"To say goodbye with all our heart is to turn a parting into a blessing. Goodbye is derived from the phrase 'God be with you.' A blessing is the offering of one heart to another; to another person, to a situation, to life itself. Isn't that what we are here for? To bless the savor of this precious moment even as it slips through our fingers? To allow its sorrow, its joy, its silence or laughter to enter our life stream and add a measure to who we are?" So writes Roger Housden in this tenth and final volume in the celebrated Ten Poems series.
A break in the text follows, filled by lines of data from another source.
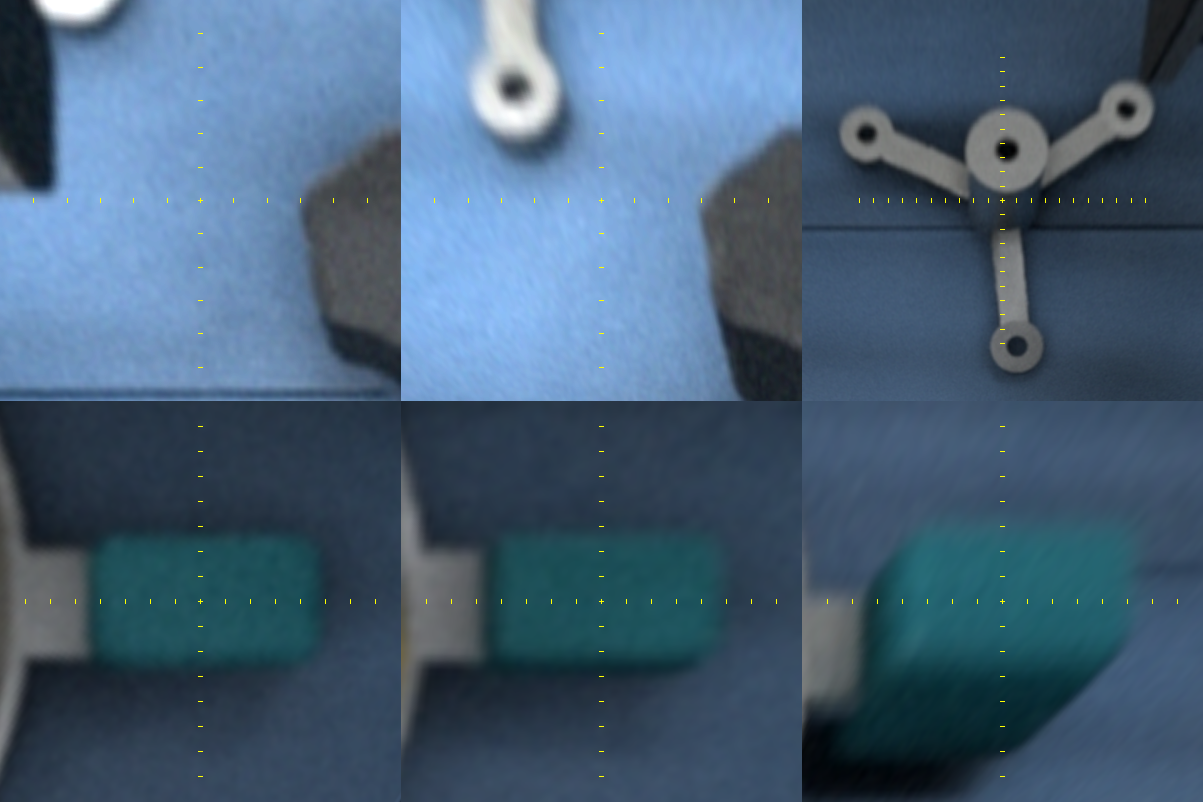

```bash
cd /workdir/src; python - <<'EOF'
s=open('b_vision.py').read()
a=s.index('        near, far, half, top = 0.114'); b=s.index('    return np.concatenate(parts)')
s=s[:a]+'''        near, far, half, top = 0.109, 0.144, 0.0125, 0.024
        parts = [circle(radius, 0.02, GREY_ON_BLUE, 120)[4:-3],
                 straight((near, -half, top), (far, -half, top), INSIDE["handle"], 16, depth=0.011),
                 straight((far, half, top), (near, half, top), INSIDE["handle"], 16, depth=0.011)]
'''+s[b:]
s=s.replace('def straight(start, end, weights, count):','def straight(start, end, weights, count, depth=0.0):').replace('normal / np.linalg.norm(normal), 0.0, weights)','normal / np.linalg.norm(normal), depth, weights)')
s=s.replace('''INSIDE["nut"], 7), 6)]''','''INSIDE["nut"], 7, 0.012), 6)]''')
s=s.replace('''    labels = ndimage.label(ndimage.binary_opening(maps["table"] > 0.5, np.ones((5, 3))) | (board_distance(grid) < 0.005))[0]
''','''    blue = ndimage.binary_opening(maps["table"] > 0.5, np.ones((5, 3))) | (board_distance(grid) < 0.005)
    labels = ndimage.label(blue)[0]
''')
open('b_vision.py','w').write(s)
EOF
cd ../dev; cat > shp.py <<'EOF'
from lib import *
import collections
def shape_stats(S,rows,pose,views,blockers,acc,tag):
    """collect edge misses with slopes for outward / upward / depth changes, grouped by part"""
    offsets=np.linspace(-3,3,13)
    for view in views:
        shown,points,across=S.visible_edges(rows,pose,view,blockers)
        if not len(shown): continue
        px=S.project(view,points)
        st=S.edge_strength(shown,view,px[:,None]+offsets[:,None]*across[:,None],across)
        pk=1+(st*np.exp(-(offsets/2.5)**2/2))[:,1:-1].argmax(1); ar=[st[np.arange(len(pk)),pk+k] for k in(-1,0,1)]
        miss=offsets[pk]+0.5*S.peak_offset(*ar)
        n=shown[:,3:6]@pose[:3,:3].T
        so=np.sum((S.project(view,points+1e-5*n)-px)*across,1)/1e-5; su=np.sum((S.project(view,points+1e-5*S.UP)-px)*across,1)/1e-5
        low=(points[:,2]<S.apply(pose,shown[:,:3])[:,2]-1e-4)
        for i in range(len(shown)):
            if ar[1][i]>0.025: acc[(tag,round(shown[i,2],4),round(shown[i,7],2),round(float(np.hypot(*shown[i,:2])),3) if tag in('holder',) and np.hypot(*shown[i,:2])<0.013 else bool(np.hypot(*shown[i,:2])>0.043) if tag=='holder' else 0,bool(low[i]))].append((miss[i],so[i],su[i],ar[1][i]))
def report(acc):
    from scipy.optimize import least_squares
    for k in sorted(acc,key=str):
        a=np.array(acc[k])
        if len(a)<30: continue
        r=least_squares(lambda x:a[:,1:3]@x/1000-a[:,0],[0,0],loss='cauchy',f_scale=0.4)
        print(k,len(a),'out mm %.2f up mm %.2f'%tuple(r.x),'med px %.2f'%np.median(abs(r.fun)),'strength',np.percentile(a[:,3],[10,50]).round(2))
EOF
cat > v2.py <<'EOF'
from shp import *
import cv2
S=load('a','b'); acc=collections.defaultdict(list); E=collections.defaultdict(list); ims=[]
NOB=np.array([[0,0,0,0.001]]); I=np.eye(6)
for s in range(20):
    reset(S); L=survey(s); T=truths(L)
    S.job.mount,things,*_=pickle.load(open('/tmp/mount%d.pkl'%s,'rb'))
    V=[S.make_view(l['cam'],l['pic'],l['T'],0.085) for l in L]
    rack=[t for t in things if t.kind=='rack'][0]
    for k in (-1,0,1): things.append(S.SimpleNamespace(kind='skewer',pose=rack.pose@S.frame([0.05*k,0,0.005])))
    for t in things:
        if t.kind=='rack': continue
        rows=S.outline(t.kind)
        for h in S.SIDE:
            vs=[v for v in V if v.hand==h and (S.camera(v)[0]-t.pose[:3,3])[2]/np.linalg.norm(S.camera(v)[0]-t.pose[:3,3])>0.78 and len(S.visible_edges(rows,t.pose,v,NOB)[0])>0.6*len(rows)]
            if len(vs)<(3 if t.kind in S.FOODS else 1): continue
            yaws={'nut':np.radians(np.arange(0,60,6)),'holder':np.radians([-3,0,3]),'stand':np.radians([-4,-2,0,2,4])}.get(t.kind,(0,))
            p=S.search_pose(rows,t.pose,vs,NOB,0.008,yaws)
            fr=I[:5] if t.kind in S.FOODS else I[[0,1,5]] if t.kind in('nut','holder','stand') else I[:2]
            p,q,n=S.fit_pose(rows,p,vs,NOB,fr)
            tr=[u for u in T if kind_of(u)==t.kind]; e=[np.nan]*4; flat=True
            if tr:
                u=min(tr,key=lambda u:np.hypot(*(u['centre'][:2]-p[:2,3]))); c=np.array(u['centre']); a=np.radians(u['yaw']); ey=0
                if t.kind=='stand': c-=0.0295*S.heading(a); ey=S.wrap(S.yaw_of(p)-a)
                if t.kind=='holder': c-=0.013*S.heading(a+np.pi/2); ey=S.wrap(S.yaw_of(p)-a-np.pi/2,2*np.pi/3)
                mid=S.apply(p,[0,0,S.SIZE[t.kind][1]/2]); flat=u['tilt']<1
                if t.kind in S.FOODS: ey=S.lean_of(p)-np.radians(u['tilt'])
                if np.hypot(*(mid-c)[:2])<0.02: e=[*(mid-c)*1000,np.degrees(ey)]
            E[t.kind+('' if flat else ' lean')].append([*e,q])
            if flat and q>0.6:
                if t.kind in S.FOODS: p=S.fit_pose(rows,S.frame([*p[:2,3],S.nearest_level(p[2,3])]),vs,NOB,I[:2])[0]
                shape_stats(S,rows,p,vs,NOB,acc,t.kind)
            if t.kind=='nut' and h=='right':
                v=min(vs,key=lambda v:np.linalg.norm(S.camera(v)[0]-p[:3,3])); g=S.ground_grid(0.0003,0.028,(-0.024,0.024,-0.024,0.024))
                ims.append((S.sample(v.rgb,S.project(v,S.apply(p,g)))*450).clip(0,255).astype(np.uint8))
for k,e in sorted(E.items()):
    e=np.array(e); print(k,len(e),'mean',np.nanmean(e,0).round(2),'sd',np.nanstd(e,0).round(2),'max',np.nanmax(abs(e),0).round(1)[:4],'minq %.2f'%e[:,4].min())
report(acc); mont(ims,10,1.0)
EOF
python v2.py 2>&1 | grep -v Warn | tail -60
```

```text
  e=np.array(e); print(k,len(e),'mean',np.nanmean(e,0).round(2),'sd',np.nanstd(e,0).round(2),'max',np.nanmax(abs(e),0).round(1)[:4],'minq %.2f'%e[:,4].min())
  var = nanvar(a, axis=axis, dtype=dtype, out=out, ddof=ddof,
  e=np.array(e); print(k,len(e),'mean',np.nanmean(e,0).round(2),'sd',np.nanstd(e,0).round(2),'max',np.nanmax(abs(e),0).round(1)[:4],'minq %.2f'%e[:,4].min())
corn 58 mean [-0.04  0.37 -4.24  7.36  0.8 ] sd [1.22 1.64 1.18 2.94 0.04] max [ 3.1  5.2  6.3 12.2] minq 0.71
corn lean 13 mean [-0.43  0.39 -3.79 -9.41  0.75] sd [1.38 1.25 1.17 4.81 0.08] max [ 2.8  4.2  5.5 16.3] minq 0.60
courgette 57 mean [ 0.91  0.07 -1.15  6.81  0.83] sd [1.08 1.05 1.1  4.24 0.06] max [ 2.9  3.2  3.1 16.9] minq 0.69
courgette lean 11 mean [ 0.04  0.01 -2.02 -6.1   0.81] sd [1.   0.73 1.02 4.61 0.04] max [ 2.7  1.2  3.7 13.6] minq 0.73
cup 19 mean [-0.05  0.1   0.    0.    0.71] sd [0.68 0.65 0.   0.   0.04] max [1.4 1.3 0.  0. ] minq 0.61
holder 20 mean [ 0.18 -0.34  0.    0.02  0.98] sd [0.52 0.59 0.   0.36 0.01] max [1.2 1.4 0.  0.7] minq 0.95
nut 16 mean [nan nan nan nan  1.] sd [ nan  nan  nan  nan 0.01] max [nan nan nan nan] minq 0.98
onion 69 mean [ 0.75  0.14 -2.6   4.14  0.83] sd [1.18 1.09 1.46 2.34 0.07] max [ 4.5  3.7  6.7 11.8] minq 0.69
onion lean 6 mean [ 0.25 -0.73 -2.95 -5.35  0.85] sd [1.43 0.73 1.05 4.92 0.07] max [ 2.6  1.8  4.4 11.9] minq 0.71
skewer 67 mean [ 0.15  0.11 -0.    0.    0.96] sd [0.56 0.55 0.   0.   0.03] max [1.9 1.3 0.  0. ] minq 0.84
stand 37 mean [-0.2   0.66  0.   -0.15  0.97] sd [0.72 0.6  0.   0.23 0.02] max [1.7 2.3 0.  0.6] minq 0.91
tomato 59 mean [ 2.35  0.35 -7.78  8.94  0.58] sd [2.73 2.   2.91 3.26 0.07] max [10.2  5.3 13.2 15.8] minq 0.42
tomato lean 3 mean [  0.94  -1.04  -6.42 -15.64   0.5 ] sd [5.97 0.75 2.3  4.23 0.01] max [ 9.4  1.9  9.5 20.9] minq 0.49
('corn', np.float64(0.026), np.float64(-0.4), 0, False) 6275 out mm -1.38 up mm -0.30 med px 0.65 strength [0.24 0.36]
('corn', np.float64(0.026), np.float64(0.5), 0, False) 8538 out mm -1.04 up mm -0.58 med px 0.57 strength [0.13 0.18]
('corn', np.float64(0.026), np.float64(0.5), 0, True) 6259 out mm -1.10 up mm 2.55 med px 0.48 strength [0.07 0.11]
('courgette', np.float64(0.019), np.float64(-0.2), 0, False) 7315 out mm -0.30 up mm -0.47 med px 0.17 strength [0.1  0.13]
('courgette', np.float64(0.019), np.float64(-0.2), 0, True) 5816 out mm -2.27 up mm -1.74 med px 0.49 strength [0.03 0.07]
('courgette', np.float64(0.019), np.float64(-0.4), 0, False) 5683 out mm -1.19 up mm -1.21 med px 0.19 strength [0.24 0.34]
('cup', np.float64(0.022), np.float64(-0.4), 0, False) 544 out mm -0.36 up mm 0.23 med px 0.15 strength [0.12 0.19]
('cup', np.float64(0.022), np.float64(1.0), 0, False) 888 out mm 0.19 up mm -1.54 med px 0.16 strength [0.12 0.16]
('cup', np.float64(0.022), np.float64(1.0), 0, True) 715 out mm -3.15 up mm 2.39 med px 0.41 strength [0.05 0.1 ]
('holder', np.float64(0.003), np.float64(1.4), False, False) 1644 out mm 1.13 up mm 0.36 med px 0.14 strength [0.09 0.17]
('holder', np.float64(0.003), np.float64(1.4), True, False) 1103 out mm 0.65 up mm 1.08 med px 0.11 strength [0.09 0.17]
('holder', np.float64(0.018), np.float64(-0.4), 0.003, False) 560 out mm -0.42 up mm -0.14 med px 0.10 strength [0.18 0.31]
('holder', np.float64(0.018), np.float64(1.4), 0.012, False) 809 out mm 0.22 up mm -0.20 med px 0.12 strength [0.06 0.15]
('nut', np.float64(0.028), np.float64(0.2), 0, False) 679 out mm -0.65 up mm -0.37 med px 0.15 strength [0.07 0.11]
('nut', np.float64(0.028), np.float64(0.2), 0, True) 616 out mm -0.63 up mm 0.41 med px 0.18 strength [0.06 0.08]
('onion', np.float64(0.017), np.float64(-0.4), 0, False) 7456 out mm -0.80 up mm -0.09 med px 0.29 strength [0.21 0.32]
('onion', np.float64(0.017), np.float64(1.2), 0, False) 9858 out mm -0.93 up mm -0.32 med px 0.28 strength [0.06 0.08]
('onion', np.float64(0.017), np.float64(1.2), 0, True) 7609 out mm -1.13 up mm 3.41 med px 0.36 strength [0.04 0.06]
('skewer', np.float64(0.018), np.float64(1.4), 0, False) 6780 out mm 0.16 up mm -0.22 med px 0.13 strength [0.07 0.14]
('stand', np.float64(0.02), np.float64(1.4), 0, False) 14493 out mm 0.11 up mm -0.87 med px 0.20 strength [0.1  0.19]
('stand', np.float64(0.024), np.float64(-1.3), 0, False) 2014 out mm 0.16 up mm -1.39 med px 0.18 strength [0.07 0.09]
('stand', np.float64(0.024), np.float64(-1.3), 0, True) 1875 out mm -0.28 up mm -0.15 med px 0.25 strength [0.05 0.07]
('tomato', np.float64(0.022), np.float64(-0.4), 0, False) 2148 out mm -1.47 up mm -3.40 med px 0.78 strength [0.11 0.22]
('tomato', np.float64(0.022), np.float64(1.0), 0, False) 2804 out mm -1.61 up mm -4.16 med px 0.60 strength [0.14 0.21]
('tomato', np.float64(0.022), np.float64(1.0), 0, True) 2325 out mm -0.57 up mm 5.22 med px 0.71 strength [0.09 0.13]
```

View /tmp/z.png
There is a graceful fragility to life which the Japanese call mono no aware, which means the "bittersweet" quality of a life where everything changes. That sense of impermanence shines through the ten poems Housden has chosen for this volume. Many of them capture the loss that comes with bidding farewell to a lover ("Love Sonnet XCIV" by Pablo Neruda), to the women a man has known ("The Lost Hotels of Paris" by Jack Gilbert), to a daughter leaving home ("Waving Good-Bye" by Gerald Stern), or to an abandoned lover ("Alexandra Leaving" by Leonard Cohen).

Drawing on his own inimitable skills as an interpreter of poetry and as a seasoned raconteur, Housden muses on the losses that accrue in our lives and the suffering, regret, disappointment, and grief which often accompany them. The separations and departures described in these ten poems touch our hearts with their authenticity of emotion.

Thank you Roger Housden for serving as our guide into the world where poetry intersects with the robust human adventure!